Numa tentativa de reinventar o programa de auditório neste período de pandemia, no qual aglomerações devem ser evitadas, alguns programas da TV brasileira lançaram o conceito de “plateia virtual”. Quem começou com esta história foi o SBT, que tratou de espalhar monitores no lugar na plateia em seus programas de auditório com imagens de pessoas reagindo.

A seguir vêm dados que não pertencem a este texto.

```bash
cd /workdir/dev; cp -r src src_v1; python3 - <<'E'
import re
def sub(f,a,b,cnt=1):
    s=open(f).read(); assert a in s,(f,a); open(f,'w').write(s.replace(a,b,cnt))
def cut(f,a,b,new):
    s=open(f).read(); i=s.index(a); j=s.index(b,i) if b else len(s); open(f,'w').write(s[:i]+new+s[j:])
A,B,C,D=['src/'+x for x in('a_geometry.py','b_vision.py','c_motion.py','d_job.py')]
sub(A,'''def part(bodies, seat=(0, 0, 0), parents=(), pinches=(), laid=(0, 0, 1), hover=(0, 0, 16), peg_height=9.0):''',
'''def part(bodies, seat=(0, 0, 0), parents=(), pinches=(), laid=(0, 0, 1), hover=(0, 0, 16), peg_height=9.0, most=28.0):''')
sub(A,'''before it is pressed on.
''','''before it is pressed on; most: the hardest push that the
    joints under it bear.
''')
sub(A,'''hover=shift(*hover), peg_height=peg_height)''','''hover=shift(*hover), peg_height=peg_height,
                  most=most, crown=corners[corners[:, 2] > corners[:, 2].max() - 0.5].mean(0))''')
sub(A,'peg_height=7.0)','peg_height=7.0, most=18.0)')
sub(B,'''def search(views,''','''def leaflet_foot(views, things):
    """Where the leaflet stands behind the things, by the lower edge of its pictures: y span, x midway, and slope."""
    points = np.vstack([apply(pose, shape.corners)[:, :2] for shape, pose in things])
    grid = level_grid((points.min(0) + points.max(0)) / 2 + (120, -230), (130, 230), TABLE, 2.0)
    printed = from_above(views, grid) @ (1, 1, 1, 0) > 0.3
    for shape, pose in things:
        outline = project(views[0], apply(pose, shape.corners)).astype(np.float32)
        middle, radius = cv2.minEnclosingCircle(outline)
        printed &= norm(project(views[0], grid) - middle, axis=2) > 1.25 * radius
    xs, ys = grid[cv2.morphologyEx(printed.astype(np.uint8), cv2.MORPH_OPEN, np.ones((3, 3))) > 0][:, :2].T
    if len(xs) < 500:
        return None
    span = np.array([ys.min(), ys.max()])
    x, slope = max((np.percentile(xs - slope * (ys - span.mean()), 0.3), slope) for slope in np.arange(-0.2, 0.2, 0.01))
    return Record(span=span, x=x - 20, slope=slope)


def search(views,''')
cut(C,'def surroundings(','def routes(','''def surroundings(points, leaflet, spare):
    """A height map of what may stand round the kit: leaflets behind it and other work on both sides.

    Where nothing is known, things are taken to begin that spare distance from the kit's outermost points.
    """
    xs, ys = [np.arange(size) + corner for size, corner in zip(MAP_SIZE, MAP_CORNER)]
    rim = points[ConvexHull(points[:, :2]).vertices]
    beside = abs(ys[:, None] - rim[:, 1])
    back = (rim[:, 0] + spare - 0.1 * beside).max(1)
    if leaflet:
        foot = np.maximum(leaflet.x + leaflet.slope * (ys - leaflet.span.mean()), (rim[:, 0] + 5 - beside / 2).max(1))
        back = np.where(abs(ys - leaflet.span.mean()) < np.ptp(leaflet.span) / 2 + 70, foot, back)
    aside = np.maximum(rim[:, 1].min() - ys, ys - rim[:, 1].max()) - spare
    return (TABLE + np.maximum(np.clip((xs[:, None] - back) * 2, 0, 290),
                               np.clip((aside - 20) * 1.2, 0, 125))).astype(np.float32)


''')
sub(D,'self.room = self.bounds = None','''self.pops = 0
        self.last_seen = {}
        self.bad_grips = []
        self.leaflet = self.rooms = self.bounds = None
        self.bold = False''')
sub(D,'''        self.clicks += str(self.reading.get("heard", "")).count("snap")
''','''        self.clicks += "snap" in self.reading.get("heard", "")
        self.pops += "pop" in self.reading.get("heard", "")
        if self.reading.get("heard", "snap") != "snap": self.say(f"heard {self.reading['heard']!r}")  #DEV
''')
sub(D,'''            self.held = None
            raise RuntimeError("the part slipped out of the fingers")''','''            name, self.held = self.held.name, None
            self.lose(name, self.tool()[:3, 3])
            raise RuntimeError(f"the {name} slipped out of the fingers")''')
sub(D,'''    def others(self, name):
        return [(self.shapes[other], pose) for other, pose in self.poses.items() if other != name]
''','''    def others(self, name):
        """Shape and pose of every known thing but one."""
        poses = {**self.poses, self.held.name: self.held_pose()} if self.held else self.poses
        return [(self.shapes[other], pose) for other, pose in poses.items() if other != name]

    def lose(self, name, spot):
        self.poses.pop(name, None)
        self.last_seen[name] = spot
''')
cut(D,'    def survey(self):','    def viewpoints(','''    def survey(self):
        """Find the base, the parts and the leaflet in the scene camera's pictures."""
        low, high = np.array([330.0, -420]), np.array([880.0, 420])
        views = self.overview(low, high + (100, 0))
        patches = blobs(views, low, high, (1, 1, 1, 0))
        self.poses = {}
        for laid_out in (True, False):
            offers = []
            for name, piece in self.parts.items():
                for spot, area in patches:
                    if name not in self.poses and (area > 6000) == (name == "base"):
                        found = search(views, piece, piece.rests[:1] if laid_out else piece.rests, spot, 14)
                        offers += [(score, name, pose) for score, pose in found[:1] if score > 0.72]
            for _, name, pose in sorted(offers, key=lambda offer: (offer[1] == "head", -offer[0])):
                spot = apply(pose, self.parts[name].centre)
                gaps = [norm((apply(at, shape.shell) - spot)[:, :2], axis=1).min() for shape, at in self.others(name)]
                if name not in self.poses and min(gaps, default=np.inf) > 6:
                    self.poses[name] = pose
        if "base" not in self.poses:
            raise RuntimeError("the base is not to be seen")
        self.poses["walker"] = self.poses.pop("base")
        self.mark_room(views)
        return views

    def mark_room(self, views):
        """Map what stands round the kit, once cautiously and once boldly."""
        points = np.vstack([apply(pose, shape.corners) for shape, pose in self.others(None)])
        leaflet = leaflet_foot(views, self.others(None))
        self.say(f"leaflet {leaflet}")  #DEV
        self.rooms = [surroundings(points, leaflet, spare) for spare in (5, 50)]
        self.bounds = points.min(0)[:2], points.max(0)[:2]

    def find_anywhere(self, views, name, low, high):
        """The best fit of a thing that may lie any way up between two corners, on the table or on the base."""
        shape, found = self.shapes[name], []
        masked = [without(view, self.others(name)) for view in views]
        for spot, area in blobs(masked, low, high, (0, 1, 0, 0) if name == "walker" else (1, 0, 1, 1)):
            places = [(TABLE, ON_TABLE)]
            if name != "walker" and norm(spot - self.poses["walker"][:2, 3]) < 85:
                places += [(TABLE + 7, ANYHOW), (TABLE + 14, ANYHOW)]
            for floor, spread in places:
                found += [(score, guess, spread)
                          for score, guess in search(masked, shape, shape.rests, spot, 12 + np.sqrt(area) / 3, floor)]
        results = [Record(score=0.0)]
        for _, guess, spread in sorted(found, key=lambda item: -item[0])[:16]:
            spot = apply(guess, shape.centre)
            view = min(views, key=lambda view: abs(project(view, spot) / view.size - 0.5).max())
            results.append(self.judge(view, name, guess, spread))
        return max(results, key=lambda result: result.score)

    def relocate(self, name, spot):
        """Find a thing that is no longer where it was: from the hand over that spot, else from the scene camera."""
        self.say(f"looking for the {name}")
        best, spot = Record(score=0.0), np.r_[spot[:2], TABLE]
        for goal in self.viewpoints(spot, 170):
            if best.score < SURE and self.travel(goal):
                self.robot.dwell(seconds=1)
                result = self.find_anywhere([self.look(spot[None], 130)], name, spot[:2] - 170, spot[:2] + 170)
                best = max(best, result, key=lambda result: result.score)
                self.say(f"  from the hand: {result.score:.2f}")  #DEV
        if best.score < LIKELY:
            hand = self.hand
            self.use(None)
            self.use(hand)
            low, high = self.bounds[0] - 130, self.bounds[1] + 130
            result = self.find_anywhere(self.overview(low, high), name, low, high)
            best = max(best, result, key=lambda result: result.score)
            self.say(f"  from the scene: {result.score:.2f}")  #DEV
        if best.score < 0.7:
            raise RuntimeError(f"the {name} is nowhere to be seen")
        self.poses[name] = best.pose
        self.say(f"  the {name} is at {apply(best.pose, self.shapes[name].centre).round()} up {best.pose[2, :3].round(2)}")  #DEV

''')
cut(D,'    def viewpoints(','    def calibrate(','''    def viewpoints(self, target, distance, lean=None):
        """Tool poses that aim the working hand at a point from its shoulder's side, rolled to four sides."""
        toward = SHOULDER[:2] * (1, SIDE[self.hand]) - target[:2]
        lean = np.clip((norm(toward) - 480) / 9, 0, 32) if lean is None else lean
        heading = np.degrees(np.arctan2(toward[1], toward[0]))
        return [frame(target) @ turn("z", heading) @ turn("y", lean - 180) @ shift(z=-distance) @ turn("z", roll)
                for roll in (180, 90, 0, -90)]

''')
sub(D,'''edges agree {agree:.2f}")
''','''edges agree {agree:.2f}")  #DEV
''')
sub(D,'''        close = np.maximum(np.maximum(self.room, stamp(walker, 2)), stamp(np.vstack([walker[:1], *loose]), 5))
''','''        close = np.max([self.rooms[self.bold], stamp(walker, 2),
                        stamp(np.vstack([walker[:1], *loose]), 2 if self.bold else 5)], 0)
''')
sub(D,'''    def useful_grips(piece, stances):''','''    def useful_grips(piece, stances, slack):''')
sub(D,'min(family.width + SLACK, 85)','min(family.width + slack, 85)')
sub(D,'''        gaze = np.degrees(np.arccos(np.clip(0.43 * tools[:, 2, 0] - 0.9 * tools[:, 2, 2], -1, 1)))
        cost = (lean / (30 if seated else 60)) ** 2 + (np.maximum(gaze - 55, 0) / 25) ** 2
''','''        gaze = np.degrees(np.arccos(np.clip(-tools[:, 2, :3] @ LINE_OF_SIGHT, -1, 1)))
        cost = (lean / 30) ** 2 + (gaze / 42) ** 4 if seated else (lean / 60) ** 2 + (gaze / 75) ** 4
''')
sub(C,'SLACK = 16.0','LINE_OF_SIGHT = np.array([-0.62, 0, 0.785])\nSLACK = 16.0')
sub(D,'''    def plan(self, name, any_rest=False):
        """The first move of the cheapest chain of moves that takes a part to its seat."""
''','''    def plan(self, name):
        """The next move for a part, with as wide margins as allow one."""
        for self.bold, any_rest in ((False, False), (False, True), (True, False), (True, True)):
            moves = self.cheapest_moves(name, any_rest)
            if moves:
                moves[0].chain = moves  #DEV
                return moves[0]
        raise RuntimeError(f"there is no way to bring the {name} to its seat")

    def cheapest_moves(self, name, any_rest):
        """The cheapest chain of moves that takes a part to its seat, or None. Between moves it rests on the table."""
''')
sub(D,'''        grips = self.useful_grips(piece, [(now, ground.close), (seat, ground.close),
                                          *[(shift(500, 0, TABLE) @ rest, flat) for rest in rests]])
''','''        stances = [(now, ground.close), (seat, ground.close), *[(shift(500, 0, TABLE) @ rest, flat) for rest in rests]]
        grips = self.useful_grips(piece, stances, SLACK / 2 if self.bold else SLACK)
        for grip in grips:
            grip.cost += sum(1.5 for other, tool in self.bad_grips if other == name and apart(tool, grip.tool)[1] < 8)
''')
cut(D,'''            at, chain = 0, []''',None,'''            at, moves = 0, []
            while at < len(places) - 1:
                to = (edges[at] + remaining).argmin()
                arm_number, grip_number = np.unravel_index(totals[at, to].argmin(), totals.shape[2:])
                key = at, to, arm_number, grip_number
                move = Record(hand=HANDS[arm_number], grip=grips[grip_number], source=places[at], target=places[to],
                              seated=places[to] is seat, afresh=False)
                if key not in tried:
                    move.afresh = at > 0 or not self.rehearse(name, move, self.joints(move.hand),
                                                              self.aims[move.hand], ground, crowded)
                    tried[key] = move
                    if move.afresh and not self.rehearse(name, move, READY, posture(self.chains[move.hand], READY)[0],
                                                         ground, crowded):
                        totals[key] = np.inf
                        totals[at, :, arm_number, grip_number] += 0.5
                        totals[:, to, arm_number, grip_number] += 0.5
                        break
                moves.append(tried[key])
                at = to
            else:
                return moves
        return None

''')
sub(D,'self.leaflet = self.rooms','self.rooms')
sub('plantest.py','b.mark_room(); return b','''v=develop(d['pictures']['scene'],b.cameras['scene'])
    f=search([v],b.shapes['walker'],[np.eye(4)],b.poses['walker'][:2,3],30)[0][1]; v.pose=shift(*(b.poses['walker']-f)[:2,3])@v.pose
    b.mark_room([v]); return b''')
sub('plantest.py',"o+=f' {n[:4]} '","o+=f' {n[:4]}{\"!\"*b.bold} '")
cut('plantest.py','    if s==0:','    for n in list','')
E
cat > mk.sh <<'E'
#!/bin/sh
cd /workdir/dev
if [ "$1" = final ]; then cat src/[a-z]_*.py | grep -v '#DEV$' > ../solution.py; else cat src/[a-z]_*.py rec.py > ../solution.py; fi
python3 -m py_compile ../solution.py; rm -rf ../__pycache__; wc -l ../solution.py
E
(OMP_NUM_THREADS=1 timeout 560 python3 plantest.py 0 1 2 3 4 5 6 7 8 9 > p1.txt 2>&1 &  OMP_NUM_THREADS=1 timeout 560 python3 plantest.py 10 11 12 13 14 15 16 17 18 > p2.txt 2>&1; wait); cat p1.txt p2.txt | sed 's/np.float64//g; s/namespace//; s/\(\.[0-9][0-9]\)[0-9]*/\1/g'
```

Na prática, a plateia virtual do SBT se revelou uma grande bobagem. Programa do Ratinho, Domingo Legal e Programa da Maisa fazem uso do recurso, e melhor seria se não utilizassem. Isso porque as pessoas que aparecem no telão não estão ali em tempo real. São imagens pré-gravadas de reações variadas de espectadores. Que são colocadas no ar sem nenhum critério. Assim, quando acontece algo engraçado no palco da Maisa, os telões mostram pessoas sérias olhando. Ou então, sem nenhum motivo aparente, alguns deles aplaudem. Ou riem quando não é hora. Ou seja, nem ao menos colocam as reações certas na hora certa. O que acontece no palco não dialoga com a reação da plateia, o que gera uma sensação de descompasso.

Aí veio o Caldeirão do Huck, com um conceito de plateia virtual mais bem definido. No programa de Luciano Huck, o espectador assiste, de sua casa, a gravação do programa em tempo real. Deste modo, consegue reagir ao que é dito pelo apresentador, e até mesmo interagir com ele. Assim, Luciano bate-papo com a plateia, lê cartazes exibidos pelo público e consegue manter a sensação de plateia presente, mesmo estando sozinho no palco. Além disso, a plateia virtual participa ativamente do quadro Quem Quer Ser um Milionário?, já que pode ajudar o participante quando é solicitada. Funciona.

Porém, vale lembrar da primeira experiência (ao menos que eu me lembre) de plateia virtual na TV brasileira. Isso aconteceu bem antes de uma pandemia eliminar a plateia presencial dos programas de auditório, mais precisamente em 2001. O programa Sociedade Anônima, apresentado por Cazé Peçanha no final das noites de domingo da Globo, já ostentava uma plateia virtual.

No programa, Cazé tinha uma plateia presencial. Mas havia também uma plateia virtual, que aparecia no telão do cenário, e também em tótens com monitores espalhados no meio da plateia presencial. Era o mesmo recurso utilizado por Luciano Huck atualmente, mas em condições bem mais precárias, já que banda larga era para poucos, e fibra ótica nem existia. Ou seja, a imagem do cidadão na plateia era bem prejudicada, assim como a interação com o apresentador. 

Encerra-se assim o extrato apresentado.